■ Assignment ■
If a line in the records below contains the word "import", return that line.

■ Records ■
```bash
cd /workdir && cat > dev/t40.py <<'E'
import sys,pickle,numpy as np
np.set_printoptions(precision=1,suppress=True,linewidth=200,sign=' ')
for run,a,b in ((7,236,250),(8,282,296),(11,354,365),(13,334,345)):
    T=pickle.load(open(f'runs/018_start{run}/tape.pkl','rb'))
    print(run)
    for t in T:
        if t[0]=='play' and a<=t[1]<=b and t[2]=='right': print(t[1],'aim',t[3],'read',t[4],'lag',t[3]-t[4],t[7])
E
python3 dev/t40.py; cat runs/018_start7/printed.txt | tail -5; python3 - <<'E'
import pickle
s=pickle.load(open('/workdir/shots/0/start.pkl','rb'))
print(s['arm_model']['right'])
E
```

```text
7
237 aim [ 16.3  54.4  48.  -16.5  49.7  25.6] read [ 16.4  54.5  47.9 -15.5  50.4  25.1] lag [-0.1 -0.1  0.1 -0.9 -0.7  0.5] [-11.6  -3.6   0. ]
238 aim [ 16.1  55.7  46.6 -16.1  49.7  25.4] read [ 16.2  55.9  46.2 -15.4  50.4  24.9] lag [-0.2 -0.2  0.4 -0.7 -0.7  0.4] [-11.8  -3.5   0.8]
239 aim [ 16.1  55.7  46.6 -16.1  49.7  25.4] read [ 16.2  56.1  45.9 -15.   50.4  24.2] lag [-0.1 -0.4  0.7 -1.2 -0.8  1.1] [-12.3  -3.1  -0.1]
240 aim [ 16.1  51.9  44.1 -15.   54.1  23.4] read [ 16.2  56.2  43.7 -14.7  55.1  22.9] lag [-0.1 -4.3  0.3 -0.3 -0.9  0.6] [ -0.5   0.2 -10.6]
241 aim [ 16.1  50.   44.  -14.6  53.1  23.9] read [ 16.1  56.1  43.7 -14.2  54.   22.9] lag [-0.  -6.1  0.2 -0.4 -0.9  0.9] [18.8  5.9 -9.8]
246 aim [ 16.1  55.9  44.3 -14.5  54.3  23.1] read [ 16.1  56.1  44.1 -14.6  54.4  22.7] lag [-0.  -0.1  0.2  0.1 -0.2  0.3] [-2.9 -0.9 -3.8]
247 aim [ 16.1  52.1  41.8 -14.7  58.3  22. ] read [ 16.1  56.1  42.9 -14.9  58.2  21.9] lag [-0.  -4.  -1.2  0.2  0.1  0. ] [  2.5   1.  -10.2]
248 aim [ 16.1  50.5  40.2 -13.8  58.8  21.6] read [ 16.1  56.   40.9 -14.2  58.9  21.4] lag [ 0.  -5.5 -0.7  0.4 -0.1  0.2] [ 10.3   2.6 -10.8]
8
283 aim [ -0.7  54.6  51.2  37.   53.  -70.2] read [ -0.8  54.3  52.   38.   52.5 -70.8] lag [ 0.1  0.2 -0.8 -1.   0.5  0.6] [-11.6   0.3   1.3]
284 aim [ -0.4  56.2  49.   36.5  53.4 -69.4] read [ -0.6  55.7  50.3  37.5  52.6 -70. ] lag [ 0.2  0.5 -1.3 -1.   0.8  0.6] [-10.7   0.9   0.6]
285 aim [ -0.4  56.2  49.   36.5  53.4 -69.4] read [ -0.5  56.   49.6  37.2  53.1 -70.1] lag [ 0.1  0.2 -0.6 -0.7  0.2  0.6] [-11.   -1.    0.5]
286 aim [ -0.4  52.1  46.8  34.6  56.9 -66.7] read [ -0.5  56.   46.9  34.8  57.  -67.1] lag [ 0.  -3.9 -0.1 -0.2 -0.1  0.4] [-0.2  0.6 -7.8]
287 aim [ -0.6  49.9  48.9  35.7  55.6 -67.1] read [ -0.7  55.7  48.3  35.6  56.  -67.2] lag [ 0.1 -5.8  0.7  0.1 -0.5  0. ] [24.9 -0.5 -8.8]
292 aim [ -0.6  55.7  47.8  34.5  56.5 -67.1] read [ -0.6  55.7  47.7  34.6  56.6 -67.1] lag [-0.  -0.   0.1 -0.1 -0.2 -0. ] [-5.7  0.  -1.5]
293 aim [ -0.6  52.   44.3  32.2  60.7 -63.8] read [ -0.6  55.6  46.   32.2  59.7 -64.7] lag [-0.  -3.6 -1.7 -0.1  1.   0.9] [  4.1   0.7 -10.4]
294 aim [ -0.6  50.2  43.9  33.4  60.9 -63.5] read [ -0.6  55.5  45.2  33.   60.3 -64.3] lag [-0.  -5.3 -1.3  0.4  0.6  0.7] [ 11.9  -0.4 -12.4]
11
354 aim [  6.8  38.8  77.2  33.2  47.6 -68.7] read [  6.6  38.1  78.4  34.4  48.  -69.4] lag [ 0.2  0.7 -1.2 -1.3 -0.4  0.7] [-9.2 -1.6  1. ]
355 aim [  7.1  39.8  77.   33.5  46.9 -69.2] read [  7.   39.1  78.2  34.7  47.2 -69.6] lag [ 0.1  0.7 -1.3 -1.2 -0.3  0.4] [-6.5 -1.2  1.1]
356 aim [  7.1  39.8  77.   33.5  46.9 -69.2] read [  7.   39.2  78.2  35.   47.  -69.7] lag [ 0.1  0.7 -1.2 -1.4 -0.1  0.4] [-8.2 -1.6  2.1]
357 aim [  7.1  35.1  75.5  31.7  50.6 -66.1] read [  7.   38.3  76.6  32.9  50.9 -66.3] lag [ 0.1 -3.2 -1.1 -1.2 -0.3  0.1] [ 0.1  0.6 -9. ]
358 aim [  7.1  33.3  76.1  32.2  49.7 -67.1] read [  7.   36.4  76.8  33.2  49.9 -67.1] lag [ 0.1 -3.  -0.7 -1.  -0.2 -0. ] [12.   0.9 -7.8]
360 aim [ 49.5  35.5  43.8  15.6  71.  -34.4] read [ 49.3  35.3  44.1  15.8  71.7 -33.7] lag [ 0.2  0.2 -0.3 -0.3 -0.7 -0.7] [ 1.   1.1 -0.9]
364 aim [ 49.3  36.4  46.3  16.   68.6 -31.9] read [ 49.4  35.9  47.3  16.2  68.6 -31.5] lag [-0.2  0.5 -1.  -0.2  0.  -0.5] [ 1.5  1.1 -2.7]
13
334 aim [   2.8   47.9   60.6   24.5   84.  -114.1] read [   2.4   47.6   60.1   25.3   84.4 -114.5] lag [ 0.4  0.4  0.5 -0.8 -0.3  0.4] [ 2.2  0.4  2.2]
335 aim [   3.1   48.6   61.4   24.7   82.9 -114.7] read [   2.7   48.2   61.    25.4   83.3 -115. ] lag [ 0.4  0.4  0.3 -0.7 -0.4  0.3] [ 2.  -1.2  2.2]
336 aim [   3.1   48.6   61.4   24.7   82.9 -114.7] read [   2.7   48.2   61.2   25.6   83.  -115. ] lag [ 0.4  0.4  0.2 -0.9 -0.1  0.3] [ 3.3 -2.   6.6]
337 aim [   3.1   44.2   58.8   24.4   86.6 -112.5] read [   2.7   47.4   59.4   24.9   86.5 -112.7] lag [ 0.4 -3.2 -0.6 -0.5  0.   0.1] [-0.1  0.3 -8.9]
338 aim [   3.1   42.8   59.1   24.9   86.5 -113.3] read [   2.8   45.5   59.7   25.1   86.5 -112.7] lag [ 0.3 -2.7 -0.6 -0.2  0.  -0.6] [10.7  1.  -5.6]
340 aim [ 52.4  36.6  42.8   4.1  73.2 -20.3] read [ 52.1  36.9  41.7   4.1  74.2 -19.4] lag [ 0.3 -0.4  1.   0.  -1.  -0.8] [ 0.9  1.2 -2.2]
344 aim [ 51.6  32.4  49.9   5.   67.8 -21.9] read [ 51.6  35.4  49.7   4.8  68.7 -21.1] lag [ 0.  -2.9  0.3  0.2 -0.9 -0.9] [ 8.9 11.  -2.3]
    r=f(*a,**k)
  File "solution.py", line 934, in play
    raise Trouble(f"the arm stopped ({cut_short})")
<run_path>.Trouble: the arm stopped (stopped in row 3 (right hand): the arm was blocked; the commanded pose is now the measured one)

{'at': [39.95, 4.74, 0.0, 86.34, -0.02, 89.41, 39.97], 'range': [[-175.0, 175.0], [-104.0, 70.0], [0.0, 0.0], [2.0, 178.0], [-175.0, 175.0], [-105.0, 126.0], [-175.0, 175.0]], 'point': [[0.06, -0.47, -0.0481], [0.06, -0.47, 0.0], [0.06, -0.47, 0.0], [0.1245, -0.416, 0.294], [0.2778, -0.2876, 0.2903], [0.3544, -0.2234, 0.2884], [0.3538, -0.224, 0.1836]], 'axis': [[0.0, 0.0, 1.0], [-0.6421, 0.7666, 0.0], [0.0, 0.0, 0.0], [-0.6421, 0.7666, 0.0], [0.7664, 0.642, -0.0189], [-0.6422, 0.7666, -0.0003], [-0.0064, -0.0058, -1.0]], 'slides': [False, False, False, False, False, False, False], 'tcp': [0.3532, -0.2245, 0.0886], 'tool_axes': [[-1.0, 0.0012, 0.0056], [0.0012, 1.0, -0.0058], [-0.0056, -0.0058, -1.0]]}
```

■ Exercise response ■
import sys,pickle,numpy as np
import pickle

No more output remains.